Суждения у Слепня были сердитые, а на деле он добряком был. Помню, после летних каникул выдали нам, фабзайцам, талончики в закрытый распределитель. Тогда карточная система была; её ввели в 1930, а отменили в 1934 году. Мы со Слепнем отправились в магазин, находившийся недалеко от Витебского вокзала, и купили на те талончики по килограмму солёной селёдки. Когда мы с этим приятным грузом шагали мимо вокзала, туда, видно, только что прибыл дальний поезд. На привокзальную площадь высыпали пассажиры. Среди них было немало исхудалых женщин. Ясное дело, они приехали с Украины, там в то время голод был смертный. Две женщины подошли к нам. Сквозь южную смуглоту их лиц просвечивала голодная бледность. Та, что помоложе, держала за руку девочку лет четырёх, другая, пожилая, несла большой фанерный чемодан. Они — почему-то шёпотом — спросили, нет ли у нас хлеба. Хлеба с собой у нас не было. Слепень вынул из своего холщового портфеля всю порцию рыбы, завёрнутую в газету, и целиком вручил её женщине с ребёнком. Последовав его примеру, я отдал свою долю пожилой женщине. И сразу же мы почему-то очень заторопились, какое-то смущение нами овладело. Шагая в сторону Невского, мы ни единым словом не обмолвились об этих женщинах, а о чём-то совсем другом говорили.

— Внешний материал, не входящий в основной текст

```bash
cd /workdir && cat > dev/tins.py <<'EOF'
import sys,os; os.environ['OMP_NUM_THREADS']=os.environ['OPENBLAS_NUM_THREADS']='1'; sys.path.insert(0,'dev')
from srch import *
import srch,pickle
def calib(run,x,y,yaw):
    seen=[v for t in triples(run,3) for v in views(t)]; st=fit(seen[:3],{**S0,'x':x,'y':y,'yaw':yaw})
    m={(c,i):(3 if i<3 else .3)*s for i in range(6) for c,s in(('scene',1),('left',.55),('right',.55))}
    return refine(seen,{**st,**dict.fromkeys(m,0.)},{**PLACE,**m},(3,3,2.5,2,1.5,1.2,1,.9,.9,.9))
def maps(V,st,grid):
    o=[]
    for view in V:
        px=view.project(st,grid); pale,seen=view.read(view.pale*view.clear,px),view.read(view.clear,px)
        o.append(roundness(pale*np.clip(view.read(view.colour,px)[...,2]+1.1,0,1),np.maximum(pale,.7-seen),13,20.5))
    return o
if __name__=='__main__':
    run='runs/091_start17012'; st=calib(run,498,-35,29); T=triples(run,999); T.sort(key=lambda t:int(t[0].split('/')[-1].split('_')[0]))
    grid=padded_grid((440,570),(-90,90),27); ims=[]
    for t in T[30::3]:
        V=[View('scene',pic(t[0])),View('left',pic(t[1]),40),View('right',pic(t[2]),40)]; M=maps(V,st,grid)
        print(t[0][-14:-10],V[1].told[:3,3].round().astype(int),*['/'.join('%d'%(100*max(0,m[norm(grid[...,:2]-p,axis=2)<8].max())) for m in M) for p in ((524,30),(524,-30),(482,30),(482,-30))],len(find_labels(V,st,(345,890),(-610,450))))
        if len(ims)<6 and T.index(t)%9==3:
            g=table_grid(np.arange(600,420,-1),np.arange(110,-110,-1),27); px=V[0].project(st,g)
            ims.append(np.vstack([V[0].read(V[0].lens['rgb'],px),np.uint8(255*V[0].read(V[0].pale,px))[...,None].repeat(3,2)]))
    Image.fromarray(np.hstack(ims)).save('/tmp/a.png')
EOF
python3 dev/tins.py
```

Когда я поведал матери об этом сельдяном эпизоде, она ничуть не рассердилась на меня за то, что я не принёс домой ни одной селёдочки. Она даже легонько упрекнула меня за то, что инициатива этого деяния исходила не от меня, что я совершил доброе дело лишь из подражания товарищу. Хоть жили мы весьма небогато, мать помогала двум старушкам, жившим недалеко от нашего дома. Она считала, что как бы ты ни был беден, но всегда есть кто-то беднее тебя.